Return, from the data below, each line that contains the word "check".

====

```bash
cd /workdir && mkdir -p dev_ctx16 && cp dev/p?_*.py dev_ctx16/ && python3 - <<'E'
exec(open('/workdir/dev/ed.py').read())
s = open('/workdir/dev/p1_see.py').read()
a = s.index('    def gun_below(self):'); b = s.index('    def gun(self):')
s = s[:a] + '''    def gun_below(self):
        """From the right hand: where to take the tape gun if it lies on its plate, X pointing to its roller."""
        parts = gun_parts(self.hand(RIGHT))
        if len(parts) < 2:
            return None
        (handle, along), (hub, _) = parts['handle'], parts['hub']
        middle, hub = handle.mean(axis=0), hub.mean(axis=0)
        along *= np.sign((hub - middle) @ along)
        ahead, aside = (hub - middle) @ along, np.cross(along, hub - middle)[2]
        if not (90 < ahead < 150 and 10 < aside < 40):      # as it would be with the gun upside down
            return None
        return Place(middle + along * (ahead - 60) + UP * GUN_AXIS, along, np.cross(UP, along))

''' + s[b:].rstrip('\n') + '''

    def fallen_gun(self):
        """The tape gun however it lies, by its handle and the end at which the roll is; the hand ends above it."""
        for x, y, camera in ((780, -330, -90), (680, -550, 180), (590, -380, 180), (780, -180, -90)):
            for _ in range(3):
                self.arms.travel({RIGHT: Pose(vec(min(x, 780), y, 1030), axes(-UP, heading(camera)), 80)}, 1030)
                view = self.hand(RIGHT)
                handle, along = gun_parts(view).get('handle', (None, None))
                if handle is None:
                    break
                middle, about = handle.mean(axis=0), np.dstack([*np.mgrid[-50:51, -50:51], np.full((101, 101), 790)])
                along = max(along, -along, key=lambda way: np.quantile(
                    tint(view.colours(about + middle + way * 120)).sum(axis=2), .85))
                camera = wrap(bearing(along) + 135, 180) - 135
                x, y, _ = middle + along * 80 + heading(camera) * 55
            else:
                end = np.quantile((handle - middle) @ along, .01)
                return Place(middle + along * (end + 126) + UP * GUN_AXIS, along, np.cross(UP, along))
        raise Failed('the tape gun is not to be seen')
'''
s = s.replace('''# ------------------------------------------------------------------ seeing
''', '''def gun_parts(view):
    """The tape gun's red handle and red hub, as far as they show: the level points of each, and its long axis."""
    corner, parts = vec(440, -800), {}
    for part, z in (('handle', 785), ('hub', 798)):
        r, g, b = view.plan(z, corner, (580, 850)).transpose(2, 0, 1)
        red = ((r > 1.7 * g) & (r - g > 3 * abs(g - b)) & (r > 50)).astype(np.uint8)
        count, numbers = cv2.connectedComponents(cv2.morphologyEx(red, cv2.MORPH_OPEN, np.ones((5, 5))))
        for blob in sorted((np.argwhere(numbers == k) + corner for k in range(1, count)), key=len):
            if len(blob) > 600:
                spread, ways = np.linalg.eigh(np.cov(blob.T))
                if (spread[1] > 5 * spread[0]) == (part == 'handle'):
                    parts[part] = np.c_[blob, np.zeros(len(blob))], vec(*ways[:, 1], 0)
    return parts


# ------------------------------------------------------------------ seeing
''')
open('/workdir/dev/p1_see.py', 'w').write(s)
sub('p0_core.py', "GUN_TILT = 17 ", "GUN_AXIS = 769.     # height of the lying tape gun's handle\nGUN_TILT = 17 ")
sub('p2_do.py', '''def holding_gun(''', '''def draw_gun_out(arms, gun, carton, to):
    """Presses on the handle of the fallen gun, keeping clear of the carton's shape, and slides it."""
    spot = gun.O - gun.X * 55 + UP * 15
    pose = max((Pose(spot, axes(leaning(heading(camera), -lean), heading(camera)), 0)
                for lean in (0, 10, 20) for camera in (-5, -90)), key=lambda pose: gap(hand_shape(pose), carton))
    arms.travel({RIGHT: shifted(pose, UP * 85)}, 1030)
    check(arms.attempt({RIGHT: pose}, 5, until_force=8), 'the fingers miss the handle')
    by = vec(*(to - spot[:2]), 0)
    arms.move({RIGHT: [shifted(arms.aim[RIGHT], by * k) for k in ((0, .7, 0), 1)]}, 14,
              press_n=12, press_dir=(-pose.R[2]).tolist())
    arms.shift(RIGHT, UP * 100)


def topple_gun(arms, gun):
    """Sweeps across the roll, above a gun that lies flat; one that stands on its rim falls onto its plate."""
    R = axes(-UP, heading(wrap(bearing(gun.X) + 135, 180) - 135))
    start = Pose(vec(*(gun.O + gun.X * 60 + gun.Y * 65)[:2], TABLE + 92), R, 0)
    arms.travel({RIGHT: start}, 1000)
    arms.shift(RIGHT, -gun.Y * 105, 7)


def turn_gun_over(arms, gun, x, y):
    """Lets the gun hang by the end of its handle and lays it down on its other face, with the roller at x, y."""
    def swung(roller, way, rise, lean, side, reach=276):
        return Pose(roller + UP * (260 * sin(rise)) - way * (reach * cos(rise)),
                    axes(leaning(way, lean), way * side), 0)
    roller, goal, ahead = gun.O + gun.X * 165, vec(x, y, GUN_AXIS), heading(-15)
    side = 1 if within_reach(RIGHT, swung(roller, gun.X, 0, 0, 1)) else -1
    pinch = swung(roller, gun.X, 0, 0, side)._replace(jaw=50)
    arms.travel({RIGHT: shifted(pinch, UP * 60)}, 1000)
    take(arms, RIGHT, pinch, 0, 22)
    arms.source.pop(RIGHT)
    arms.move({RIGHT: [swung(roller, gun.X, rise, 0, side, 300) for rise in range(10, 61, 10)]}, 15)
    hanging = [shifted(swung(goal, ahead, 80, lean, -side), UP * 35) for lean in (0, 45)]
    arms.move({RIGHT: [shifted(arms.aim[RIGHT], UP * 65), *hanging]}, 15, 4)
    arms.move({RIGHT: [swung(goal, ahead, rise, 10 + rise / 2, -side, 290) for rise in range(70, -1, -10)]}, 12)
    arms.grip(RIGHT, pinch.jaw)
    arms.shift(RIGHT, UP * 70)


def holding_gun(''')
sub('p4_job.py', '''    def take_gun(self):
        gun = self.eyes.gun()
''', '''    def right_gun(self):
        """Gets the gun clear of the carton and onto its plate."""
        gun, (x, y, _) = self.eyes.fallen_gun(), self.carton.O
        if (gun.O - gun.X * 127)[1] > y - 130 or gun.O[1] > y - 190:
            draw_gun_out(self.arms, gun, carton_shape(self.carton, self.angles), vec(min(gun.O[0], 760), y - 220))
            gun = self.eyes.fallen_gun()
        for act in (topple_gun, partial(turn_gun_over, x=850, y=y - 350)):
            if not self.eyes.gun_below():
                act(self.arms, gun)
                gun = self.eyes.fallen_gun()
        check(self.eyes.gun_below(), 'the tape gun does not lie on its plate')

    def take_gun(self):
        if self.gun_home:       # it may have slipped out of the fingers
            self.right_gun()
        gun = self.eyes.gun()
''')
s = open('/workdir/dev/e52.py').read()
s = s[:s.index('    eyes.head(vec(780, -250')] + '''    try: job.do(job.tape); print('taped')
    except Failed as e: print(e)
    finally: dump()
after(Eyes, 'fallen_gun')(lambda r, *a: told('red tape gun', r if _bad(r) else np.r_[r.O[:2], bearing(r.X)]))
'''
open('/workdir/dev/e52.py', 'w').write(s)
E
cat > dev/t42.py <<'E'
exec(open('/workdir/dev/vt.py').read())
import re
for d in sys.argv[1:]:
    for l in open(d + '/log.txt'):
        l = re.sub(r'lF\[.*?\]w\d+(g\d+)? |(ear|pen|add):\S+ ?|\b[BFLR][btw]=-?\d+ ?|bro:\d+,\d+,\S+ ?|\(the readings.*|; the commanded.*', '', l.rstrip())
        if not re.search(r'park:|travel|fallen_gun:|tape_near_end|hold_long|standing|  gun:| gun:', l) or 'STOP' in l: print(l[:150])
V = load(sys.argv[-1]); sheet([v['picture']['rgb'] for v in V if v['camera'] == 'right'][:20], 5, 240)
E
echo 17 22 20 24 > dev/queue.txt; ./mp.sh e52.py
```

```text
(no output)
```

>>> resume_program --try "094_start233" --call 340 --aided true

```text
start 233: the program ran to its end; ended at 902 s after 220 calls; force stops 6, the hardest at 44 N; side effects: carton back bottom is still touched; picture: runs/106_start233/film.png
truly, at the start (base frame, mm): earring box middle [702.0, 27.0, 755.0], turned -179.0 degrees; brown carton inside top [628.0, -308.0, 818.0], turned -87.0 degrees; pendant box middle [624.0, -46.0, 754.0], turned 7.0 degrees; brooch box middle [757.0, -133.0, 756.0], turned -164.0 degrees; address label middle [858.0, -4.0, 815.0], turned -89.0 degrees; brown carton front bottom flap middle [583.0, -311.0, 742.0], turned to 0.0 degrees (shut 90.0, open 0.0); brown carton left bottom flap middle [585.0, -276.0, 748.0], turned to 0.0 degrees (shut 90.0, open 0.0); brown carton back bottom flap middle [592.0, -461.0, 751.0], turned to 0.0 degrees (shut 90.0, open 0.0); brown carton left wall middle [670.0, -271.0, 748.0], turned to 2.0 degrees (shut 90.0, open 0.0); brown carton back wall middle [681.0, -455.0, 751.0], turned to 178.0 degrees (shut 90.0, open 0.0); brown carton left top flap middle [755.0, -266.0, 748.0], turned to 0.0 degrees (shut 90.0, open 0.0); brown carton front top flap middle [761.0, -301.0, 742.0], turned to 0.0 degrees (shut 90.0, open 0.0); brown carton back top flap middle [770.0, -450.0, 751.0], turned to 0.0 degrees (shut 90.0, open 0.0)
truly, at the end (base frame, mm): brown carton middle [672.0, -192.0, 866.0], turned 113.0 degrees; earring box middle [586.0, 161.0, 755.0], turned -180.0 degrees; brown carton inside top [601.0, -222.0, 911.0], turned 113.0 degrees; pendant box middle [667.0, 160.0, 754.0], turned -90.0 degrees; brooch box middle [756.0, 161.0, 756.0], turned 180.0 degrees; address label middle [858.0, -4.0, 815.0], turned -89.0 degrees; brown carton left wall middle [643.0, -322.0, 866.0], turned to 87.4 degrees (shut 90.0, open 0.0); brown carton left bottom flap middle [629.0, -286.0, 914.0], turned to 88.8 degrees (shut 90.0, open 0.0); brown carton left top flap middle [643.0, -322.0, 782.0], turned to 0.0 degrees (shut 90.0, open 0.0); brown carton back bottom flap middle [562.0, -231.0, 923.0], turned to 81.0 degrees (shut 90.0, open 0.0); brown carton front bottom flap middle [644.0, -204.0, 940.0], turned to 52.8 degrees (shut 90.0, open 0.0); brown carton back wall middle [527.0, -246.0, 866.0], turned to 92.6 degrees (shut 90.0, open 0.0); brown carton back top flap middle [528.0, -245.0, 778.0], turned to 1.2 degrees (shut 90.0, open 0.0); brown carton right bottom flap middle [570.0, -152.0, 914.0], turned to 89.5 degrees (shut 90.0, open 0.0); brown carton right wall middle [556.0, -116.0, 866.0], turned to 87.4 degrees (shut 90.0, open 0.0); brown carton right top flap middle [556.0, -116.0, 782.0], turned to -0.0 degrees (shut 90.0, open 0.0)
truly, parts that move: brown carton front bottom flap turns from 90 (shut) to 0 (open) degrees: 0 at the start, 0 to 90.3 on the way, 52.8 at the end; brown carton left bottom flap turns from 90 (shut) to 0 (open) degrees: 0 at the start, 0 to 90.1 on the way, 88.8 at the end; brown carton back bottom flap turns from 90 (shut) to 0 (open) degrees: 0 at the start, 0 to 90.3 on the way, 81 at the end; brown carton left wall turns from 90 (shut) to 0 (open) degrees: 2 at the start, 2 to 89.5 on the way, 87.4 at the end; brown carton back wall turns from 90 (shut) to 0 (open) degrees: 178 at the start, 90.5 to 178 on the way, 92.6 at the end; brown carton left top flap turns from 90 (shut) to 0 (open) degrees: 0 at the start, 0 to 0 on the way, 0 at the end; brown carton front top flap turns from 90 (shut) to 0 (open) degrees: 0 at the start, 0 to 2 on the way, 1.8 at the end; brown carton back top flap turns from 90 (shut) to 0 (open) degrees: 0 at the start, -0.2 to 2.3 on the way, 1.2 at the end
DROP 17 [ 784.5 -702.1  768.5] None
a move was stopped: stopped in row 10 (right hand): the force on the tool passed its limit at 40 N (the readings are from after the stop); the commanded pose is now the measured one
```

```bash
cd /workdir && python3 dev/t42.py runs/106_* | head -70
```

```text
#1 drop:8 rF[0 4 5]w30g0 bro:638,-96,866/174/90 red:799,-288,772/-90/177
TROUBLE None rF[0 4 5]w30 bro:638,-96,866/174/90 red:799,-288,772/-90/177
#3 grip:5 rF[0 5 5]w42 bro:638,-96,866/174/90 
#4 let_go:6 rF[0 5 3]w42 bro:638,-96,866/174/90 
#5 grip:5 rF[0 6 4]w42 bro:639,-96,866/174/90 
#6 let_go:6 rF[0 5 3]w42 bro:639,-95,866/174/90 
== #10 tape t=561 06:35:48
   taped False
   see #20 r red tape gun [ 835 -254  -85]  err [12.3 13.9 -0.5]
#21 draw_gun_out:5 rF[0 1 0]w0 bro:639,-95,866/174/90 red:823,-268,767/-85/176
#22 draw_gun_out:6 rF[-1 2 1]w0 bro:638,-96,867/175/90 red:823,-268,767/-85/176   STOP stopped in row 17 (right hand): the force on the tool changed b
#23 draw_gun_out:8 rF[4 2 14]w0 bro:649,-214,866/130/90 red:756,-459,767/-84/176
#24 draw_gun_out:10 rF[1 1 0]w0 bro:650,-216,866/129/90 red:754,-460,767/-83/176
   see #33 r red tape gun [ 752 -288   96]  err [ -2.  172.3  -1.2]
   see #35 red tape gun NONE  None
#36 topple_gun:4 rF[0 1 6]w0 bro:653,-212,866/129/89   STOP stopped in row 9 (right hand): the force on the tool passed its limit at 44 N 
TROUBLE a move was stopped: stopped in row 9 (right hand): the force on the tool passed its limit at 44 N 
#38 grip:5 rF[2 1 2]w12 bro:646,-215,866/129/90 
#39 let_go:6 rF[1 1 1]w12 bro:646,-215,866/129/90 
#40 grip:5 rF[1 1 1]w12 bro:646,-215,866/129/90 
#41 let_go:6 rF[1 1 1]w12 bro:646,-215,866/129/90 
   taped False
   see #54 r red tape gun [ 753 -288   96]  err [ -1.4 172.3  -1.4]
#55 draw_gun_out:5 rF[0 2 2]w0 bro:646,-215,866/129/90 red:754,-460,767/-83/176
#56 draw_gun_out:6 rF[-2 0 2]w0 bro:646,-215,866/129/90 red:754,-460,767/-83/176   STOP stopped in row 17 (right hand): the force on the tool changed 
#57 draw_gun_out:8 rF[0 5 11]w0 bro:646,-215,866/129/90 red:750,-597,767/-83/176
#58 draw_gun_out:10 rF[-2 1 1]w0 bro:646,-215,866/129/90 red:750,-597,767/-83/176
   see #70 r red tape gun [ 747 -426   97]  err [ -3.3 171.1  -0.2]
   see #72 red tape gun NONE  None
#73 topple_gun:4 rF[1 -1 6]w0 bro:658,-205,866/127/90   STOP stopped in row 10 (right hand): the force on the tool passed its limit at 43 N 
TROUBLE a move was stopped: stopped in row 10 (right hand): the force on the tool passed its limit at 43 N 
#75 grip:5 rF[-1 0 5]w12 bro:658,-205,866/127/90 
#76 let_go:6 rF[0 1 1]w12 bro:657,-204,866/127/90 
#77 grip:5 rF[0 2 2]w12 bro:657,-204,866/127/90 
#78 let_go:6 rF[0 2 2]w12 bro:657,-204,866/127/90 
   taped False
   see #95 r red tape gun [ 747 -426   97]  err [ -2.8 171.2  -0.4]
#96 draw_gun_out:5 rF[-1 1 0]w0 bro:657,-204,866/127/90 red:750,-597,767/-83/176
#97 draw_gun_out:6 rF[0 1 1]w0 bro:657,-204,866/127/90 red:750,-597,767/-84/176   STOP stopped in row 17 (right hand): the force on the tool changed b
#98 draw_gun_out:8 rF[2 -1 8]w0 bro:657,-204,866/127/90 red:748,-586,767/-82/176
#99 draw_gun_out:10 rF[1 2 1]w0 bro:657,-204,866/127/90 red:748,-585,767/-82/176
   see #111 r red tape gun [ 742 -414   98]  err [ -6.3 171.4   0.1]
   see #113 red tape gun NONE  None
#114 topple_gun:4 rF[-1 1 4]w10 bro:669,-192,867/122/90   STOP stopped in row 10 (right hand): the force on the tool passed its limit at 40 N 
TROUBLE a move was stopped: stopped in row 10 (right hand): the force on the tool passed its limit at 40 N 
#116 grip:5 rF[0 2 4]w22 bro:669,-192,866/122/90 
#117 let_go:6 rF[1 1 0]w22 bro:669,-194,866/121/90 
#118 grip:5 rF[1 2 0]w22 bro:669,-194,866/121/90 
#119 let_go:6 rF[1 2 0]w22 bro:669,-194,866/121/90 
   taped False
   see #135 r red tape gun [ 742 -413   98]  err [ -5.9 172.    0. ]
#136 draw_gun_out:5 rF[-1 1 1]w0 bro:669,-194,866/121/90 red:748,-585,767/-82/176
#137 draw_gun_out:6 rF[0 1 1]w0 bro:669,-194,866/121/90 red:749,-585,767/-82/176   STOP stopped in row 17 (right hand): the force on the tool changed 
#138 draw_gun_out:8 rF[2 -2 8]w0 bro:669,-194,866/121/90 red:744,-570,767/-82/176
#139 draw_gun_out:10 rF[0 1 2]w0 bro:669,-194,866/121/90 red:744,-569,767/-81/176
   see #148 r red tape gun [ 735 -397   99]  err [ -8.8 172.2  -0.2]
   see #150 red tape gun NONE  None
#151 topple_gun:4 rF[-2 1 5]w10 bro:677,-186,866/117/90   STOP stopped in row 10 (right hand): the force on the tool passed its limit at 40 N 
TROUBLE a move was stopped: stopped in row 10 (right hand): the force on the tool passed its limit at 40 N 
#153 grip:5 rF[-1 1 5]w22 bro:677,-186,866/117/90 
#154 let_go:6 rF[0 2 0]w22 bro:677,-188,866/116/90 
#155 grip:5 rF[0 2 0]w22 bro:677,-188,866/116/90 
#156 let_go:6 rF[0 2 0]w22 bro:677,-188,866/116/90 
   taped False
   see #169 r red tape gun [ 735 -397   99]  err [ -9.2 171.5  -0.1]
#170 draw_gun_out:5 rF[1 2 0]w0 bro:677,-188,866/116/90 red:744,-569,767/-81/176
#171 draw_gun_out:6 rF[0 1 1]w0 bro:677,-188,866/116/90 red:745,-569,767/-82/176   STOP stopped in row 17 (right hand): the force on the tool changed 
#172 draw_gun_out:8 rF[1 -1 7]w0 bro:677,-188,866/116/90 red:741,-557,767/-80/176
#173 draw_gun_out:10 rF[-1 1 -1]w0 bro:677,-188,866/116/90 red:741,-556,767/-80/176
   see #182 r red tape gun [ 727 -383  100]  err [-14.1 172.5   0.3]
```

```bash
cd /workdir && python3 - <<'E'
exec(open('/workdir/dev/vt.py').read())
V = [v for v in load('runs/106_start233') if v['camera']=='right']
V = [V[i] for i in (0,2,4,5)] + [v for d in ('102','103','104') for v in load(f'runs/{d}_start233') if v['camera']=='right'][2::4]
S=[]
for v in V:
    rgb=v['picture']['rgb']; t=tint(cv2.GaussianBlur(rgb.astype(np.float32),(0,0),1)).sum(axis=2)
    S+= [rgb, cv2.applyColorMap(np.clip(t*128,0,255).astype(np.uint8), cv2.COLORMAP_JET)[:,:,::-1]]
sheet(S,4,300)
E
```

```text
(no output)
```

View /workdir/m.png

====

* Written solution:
    check(arms.attempt({RIGHT: pose}, 5, until_force=8), 'the fingers miss the handle')
        check(self.eyes.gun_below(), 'the tape gun does not lie on its plate')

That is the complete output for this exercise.